Vice President-elect Kamala Harris is America.
She is a patchwork quilt that so many proud Americans can relate to. Oh, yes, and she’s a woman—the first woman to be Vice President of America. She isn’t shattering a glass ceiling, she is doing much more than that, she is building a whole new edifice. She has a history of “firsts,” and the vice-presidency is just one more to add to that list.
Harris became the first Black American to represent California in the United States Senate. She was the first Black American and woman to serve as California’s Attorney General. Harris was also the first woman and person of color to serve as San Francisco’s district attorney. Now, she will serve as the first Black American and South Asian vice president.
Harris has a heart for people, a trait one can see comes from her early surroundings. Her father, Donald Harris was Jamaican and her mother, Shyamala Gopalan, was an Indian-American immigrant. Harris along with her sister, Maya, grew up in a predominantly Black neighborhood in Berkeley, California.
She grew up in a melting pot of cultures, raised and reared by highly-educated parents. Her mother was a biologist who worked on breast cancer research and her father was a professor emeritus of economics at Stanford University. It’s no doubt that the seeds of success and humanity were planted in her childhood.
Her parents met during the Civil Rights movement and were both activists.
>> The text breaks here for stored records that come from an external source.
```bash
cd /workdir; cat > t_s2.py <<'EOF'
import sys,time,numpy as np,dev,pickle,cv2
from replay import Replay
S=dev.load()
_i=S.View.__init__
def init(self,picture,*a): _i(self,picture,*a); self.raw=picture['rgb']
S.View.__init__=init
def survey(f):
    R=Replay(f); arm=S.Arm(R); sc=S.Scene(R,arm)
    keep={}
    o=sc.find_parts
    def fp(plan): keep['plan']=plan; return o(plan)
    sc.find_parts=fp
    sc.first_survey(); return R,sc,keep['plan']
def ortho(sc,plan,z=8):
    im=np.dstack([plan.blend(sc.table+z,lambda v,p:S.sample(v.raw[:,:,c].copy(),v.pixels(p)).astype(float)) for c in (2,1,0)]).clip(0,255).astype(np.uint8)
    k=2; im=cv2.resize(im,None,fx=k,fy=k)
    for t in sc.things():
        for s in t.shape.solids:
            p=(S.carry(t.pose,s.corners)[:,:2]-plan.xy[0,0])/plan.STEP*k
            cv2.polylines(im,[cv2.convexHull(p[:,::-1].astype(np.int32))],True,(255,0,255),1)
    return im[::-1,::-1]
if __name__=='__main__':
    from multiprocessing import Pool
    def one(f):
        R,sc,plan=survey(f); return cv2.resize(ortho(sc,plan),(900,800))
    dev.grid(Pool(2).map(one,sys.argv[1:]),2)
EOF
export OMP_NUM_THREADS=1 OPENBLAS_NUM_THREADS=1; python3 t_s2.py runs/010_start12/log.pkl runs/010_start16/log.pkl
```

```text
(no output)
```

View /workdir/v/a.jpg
They took part in protests for civil rights, the Vietnam War and voting rights. When Harris and Maya were born, they observed their parents fighting for civil rights, which obviously left an impression. It’s stated in her bio on www.harris.senate.gov, “the example of courageous leaders like Thurgood Marshall, Constance Baker Motley, and Charles Hamilton Houston, Kamala learned the kind of character it requires to stand up to the powerful, and resolved to spend her life advocating for those who could not defend themselves.”
Her character was constantly being shaped as she received her education from Howard University and a law degree from the University of California, Hastings. At Howard University, she became a member of the Alpha Kappa Alpha sorority, an organization with 300,000 members, which has a rich history of promoting social activism. But often times, true character is revealed at home.
Harris is married to lawyer, Doug Emhoff, who will be the first “second gentleman” and the first Jewish spouse of a vice president. She is a stepmother to Cole and Ella, Emhoff’s children from a previous marriage. In an interview with Elle Magazine in 2019, Harris spoke about how she and her husband took their time introducing her into his children’s lives.
Here’s what Harris had to say about her blended family, “And I was determined not to insert myself in their lives until Doug and I had established we were in this for the long haul. Children need consistency; I didn’t want to insert myself into their lives as a temporary fixture because I didn’t want to disappoint them. There’s nothing worse than disappointing a child.”
This may seem like a small thing but it speaks largely of Harris’ character. She doesn’t take her responsibilities lightly and she doesn’t charge her way into situations either. She takes everything into consideration with her family and she plans to do the same thing with the country as well.
Harris is a longtime supporter and attendee of Bakewell Media and the L.A. Sentinel’s Taste of Soul Family Festival. Moving through a crowd of 350,000 plus, she never came across as campaigning. She chose to commune with people. She has a way of making people feel like they are a part of her family.
In 2015, she shared about Taste of Soul, “It’s one of the most enjoyable things I do all year, but it’s so important. Where else do you have all the community turn out and it’s about family, it’s about love of community, it’s about supporting our local businesses—it’s really one of the most important events all year in Los Angeles.”
During an interview held at the Sentinel in 2016 with California Black Publishers and Media on the importance of the Black vote, then Attorney General, Harris stated, “I learned a long time ago, that as a candidate, you can never get comfortable and that you have to run and continue running as if you are behind.”
She would go on to say what could be seen as a future prediction on her vice presidency win, “I have always and will continue to put my faith in God, not in polls, so me and my campaign will continue working and fighting to put the issues of this campaign before the people with the hope that we will be victorious in November.”
One may say Harris was destined to be on this path because she would set the tone for so many to follow. She has given possibility a face to women and people of color that many in the country recognize and see in the mirror. She is a woman of integrity, honor and grace.
Kamala Harris is our U.S. Vice President-elect, our American symbol of hope for a better tomorrow.